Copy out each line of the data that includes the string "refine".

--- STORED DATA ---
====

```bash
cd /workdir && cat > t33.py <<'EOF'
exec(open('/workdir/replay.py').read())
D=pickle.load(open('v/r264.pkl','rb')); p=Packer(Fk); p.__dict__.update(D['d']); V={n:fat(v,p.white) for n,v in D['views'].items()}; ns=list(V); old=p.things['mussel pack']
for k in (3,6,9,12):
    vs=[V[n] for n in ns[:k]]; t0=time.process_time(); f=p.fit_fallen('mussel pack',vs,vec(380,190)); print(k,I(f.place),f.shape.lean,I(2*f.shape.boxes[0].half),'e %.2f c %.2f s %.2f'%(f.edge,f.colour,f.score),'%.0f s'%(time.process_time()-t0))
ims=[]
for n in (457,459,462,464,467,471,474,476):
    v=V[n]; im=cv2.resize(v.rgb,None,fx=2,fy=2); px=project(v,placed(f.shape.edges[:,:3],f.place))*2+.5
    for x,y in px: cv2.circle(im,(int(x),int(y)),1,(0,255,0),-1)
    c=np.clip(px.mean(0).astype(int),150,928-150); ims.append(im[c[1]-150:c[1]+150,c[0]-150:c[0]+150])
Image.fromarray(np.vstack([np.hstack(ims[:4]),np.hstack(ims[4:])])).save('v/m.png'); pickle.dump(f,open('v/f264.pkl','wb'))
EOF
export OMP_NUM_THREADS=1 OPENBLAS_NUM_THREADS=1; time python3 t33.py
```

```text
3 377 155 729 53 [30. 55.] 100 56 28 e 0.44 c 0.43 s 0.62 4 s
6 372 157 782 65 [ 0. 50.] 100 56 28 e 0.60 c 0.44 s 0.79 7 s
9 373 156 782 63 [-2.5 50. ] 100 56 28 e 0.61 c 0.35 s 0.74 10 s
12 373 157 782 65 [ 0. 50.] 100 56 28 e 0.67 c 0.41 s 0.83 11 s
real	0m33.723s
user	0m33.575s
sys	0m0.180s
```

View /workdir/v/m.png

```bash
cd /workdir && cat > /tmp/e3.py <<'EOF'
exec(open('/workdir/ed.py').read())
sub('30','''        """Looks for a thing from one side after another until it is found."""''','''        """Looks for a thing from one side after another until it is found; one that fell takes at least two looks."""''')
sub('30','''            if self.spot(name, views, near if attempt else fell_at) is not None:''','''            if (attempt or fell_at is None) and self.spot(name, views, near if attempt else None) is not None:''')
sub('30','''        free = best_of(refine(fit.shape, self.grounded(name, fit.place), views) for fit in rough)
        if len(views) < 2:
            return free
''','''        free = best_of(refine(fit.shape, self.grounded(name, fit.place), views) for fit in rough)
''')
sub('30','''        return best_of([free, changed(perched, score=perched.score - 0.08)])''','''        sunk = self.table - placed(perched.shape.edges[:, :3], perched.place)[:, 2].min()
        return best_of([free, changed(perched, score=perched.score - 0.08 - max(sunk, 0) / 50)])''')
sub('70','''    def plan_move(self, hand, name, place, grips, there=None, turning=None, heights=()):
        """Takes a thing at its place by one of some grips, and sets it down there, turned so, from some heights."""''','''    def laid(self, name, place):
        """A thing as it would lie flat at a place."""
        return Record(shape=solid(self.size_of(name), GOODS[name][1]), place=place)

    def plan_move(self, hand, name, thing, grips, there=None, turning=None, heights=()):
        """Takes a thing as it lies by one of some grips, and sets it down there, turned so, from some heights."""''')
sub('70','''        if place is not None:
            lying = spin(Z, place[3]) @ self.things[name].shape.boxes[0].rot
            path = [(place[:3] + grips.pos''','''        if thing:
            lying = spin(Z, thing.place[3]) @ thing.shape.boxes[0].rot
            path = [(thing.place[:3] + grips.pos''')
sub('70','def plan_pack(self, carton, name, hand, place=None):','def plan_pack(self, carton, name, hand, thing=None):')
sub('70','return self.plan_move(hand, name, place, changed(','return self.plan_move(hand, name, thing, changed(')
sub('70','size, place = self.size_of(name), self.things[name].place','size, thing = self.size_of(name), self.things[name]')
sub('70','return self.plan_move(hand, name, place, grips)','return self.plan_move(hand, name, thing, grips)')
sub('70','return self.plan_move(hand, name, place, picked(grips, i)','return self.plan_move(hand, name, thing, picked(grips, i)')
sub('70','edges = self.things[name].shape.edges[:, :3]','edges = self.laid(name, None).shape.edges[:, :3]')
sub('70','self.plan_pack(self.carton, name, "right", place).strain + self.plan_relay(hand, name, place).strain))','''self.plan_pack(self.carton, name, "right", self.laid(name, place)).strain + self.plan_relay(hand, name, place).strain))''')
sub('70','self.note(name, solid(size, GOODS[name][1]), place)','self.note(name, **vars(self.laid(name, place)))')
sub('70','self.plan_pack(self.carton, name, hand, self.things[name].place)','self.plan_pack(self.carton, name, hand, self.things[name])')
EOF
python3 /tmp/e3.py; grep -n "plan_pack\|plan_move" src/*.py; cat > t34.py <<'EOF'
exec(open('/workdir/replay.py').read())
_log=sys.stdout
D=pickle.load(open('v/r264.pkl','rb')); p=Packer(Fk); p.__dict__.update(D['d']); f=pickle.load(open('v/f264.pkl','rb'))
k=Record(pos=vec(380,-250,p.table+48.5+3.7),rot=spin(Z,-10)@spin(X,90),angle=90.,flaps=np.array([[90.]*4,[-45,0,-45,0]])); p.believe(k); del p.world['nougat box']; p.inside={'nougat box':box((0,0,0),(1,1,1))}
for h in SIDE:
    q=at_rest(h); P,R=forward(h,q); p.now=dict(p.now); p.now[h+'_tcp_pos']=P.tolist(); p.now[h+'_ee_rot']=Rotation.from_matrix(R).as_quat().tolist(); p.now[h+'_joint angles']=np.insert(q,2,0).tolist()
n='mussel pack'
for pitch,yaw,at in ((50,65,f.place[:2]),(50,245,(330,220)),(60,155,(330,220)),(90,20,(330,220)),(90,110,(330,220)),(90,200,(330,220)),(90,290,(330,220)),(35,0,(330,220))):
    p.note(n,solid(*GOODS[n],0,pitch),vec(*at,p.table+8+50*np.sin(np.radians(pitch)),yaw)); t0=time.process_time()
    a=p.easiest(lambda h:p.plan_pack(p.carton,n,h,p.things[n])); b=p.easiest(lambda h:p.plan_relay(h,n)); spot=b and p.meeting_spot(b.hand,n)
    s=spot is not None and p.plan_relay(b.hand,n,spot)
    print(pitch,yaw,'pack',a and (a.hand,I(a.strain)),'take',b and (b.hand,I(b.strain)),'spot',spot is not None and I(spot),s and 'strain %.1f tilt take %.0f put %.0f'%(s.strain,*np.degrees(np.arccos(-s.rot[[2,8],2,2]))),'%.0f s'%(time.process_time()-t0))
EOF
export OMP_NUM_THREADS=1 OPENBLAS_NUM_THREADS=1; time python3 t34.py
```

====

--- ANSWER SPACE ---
sub('30','''        free = best_of(refine(fit.shape, self.grounded(name, fit.place), views) for fit in rough)
''','''        free = best_of(refine(fit.shape, self.grounded(name, fit.place), views) for fit in rough)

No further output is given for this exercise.